- Directed by: PC Shekhar
- Written by: PC Shekhar
- Produced by: Maruthi Jadiyavar
- Starring: Ganesh Remya Nambeesan Rangayana Raghu Sadhu Kokila
- Cinematography: Santhosh Pandi
- Edited by: Saravanan
- Music by: Arjun Janya
- Production company: Maruthi Enterprises
- Release date: 13 May 2016;
- Country: India
- Language: Kannada

= Style King =

Style King is a 2016 Indian Kannada-language action comedy film directed by PC Shekhar and produced by Maruthi Jediyavar. It stars Ganesh in dual role, alongside Remya Nambeesan, Rangayana Raghu, Padmaja Rao and Sai Dheena in supporting roles. The film marks Remya Nambeesan's debut in Kannada cinema and also marks the second collaboration of Ganesh and PC Shekhar after Romeo. The music was composed by Arjun Janya, while cinematography and editing were handled by Santhosh Pandi and Saravanan.

The film was officially announced on 12 August 2014 and it was reported that Ganesh would feature in two different roles. The film was expected to release on 25 December 2015 along with actor Yash's film Masterpiece. After multiple delays, the film was censored in April 2016 and finally released on 13 May 2016.

== Plot ==
Kashi alias 'King' is a small time crook who steals a bag of cocaine from a drug smuggler Dheena. Along with his friend Babu, Kashi hides the bag in a dumping yard. Karthik is an aspiring police trainee and Kashi's lookalike who gets into trouble when his father Naga is in debts and has borrowed money from the councillor, but is unable to return the money. Due to this, the councilor took Naga's friend Sundar's jewellery case and tells him to repay it on time. Sundar learns about this and cancels his younger daughter Ramya's wedding with Karthik. Days pass by, Sundar gradually warms up to Karthik and forgives Naga, where Karthik and Ramya resume their relationship. Karthik learns from his constable friend Giri that he passed the IPS exam, but had to pay a bribe of ₹20 lakhs in order to get his posting in Bangalore.

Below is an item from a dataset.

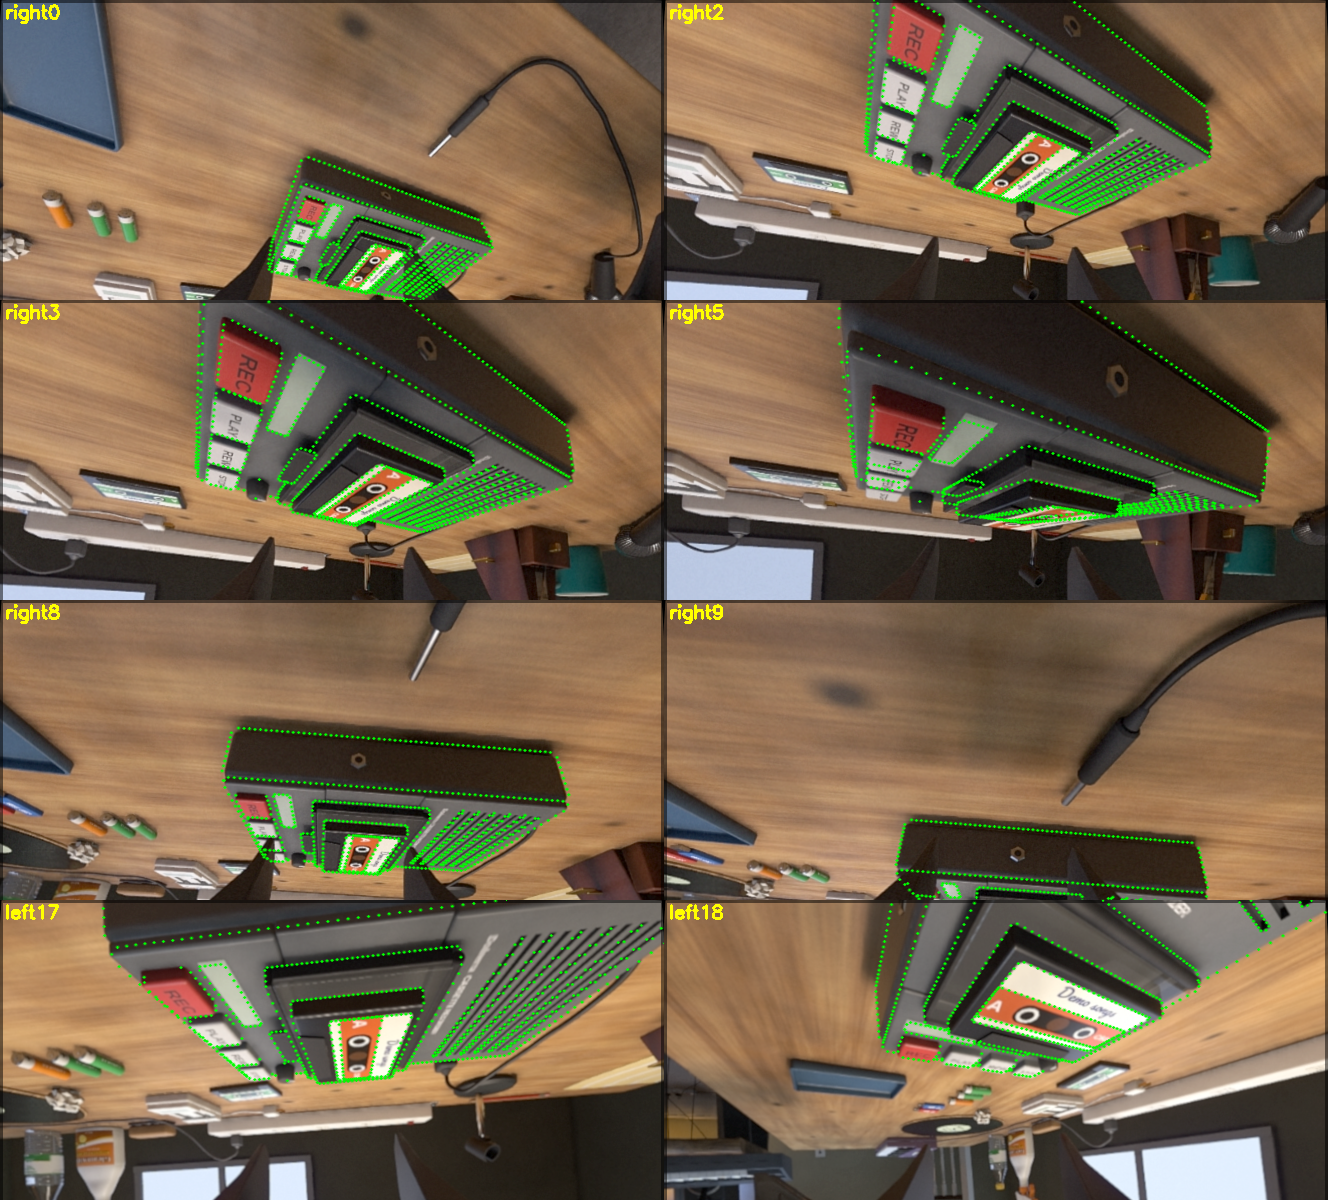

Meanwhile, Kashi and Babu are arrested by a cop for drug smuggling, but they get released after Kashi manages to blackmail him by uploading a video in which he was in the company of a sex worker. Along with another smuggler Perumal and the cop, Dheena kidnaps Babu and tells Kashi to hand over the bag at a secluded place where he replaces the cocaine bag with Rangoli powder. Kashi finds Babu, who later dies in his arms. Enraged, Kashi kills the cop and flees with the bag. Perumal and Dheena catch Kashi, and they stab him to death, but Kashi throws the bag somewhere and is found by Karthik. Perumal double-crosses Dheena by giving him a fake bike number and meets up with Karthik, where he promises to give him ₹20 Lakhs in exchange for the bag, to which Karthik and Giri agree.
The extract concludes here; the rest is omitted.